1.Many political economists recently have written about the rapid increase of income inequality in America. Money is flowing ever faster to the top 1 % of earners and away from the bottom FIFTY (50) percent. Today the top 1 % of earners take in ten times greater a pecentage of America’s entire national income than it did fifty years ago. If current increase rates continue, the top 1 % of earners will soon control more income than the bottom SIXTY percent.

2.Incomes for the bottom 60 % of earners has barely grown at all in the past 30 years. That of the top 1 % has increased almost 100-fold. (Former Clinton economic adviser Robert Reich recently opined on this point. His column is well worth reading.)

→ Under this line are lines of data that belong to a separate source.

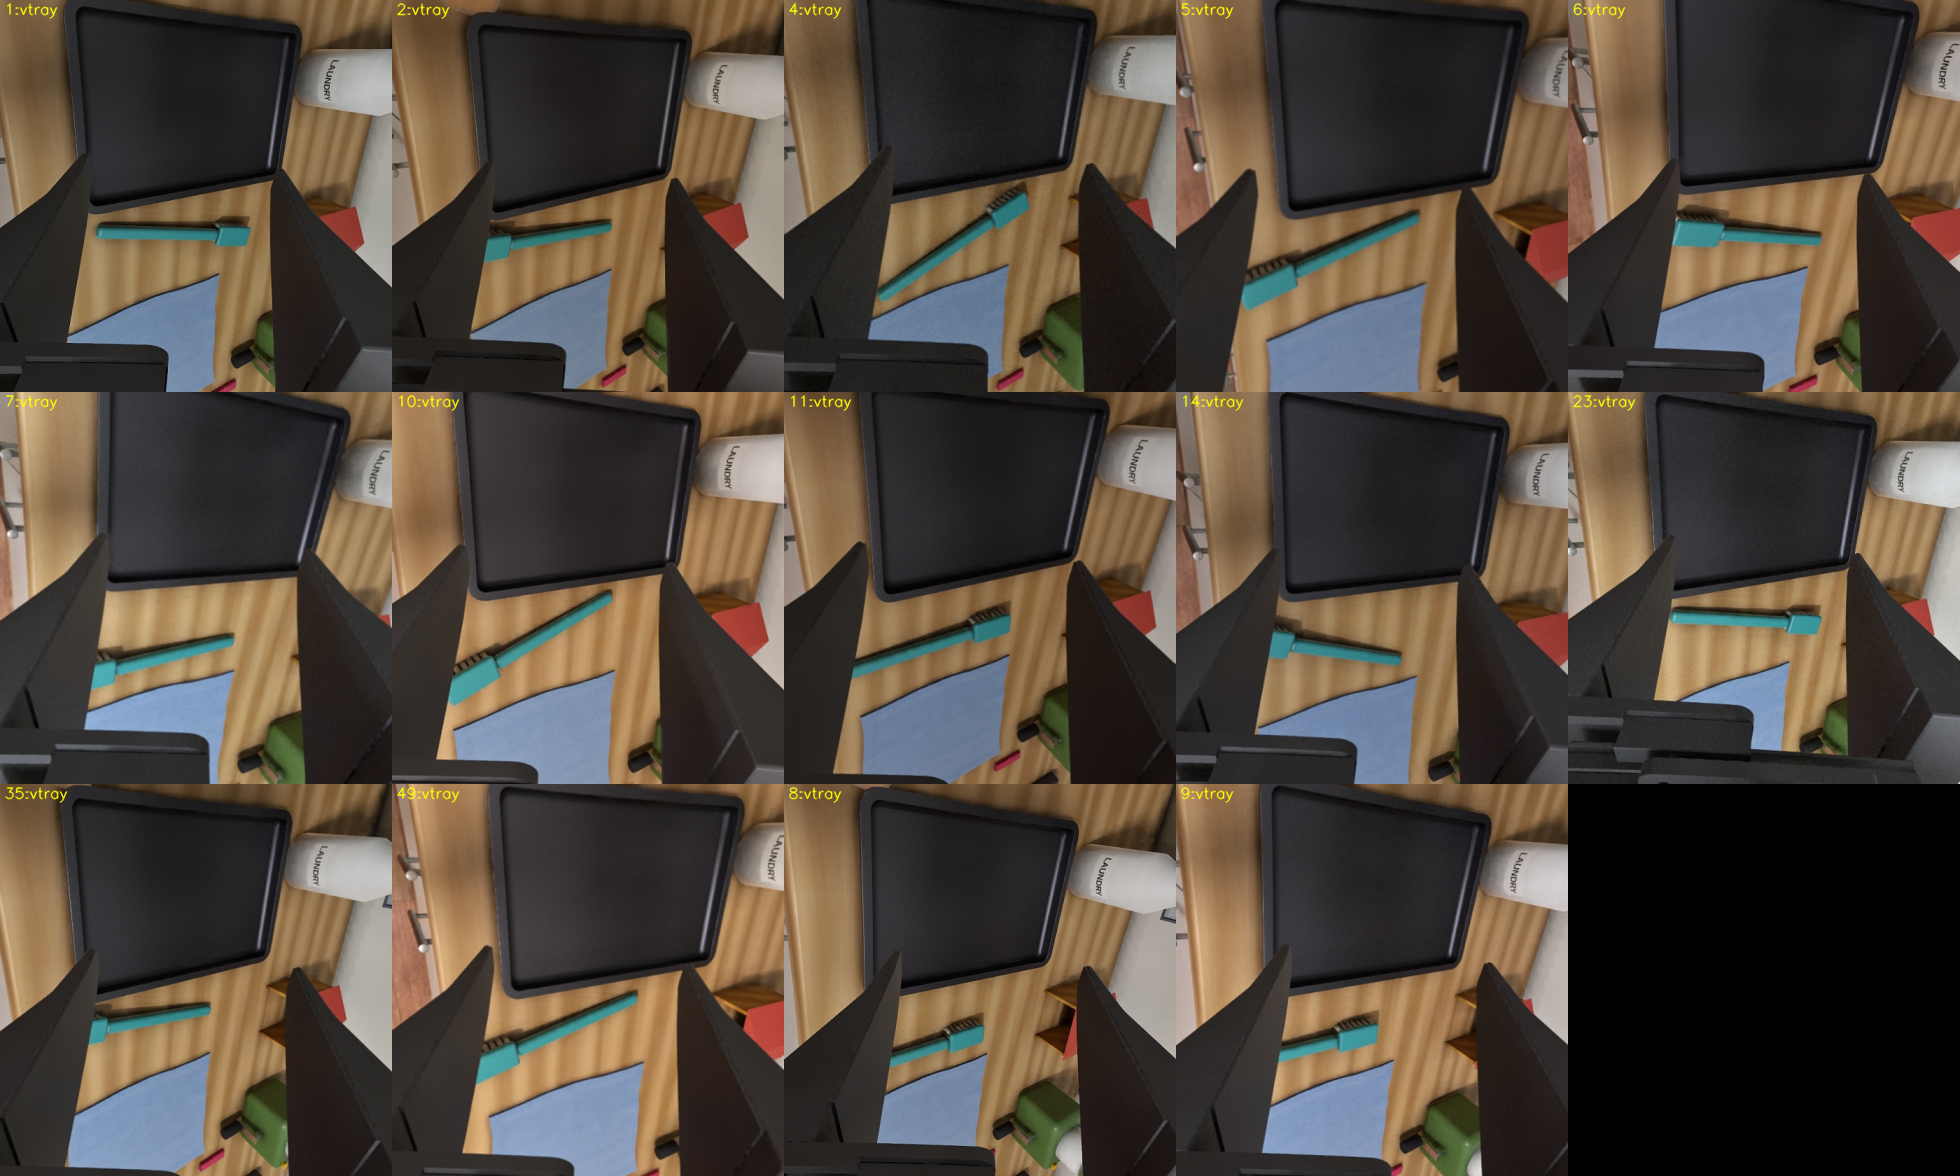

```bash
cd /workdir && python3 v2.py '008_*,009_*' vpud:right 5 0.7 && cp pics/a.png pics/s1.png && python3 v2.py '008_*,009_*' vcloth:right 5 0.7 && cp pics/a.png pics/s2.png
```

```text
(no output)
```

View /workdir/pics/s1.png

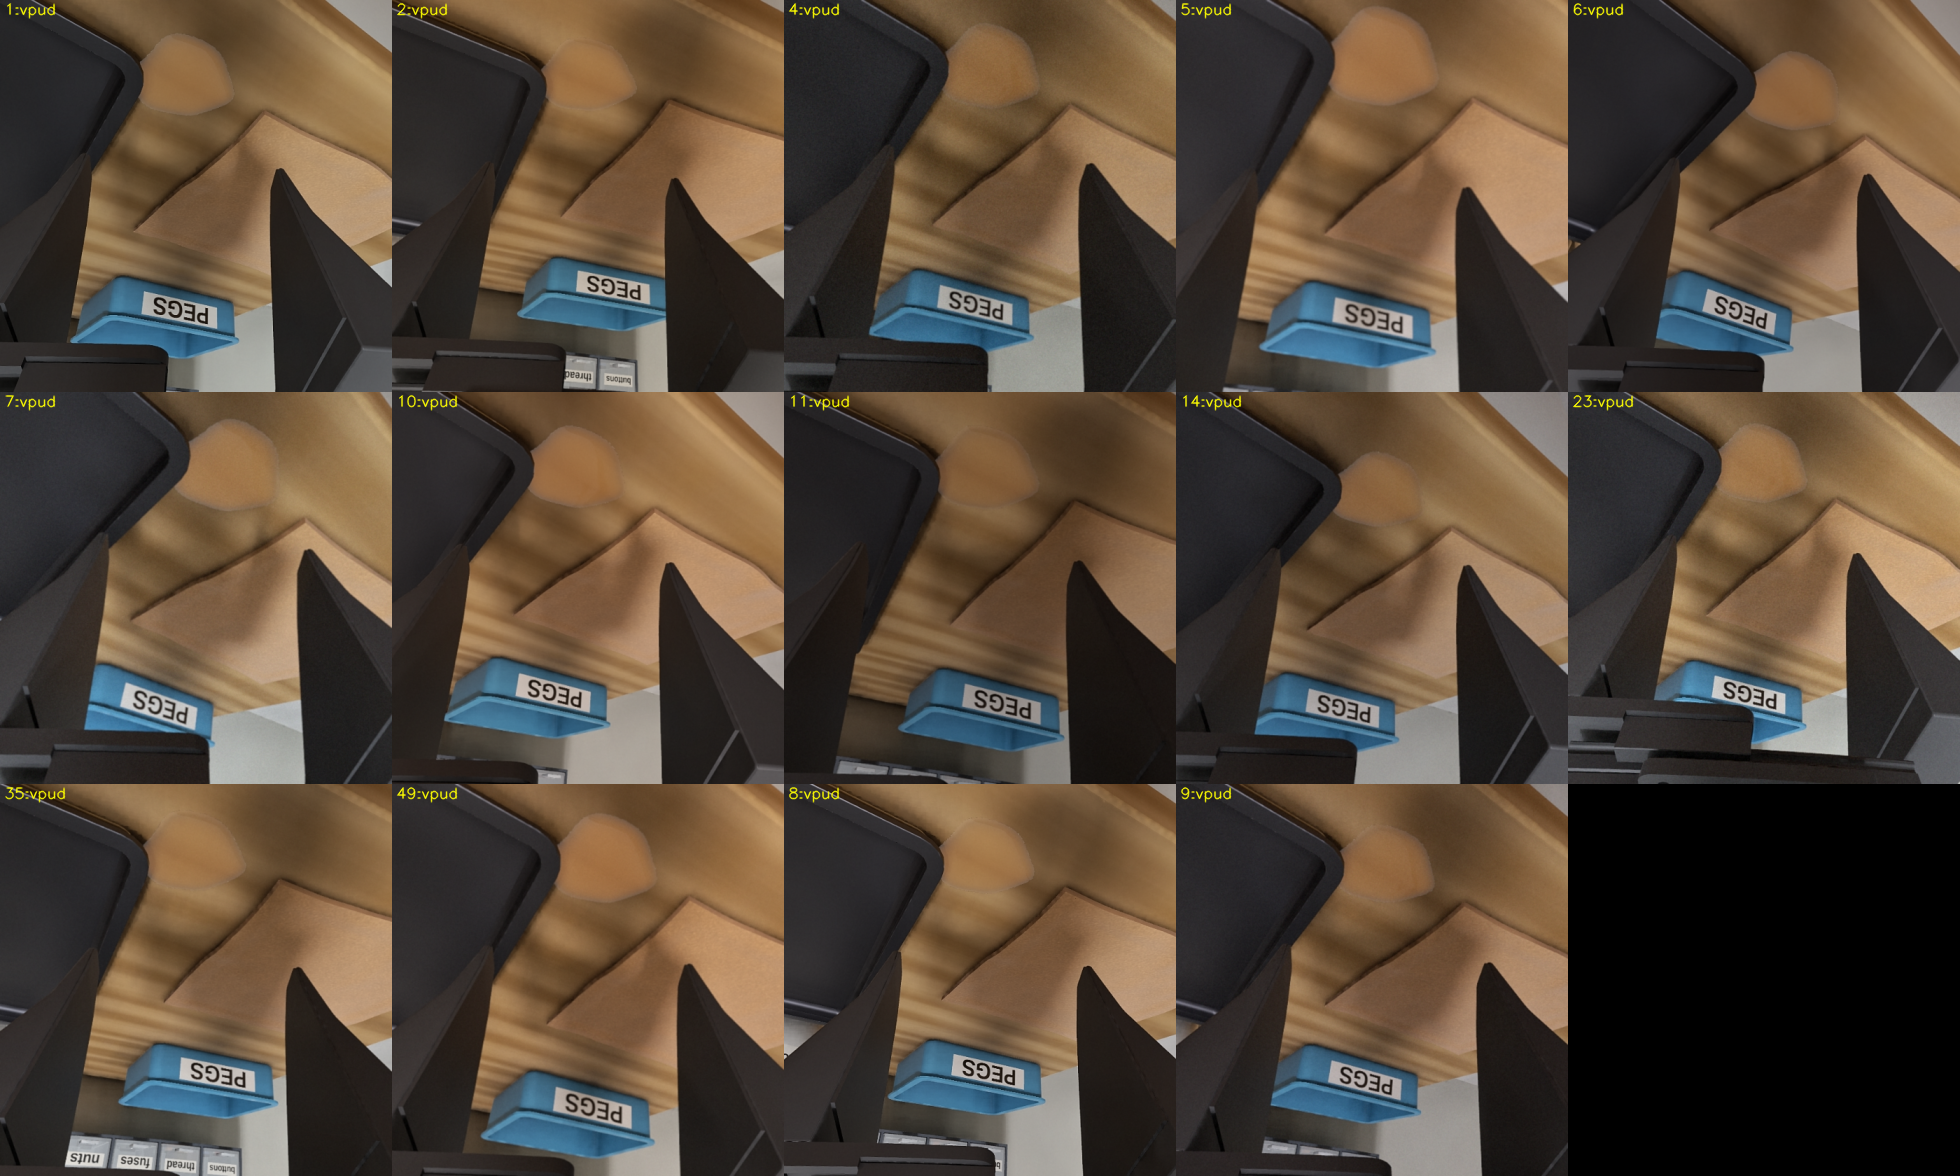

The trend I have outlined has serious implications not just for the bottom 60 percent of earners bit for the entire economy. People whose incomes aren’t growing much at all can’t grow the economy without taking on more and more debt. The advent of credit cards in the late 1970s began a splurge of plastic money that eventually grew the spending economy by a full 20 percent of GDP. That splurge was the only reason that most Americans were able to grow their spending and thus grow the economy. But that splurge ended abruptly in 2008, and total credit card debt has fallen in almost every month since. Because credit card spending constituted 20 % of America’s 2008 GDP, a fall of merely 10 % in total credit card debt shaved a full 2 % off total GDP. Little wonder that since 2009 our economy has grown a slow 2.7 %; and little wonder that with consumer spending — which totals 2/3 of the ENTIRE economy — not growing at all, job growth has been slower than needed.

So the questions are ; ( 1 ) how are we going to get most family incomes growing again ? ( 2 ) how are we going to grow the economy fast enough so that businesses need to hire more people ? and ( 3 ) how can we assure that these new hires will benefit the economy rather than impede it ?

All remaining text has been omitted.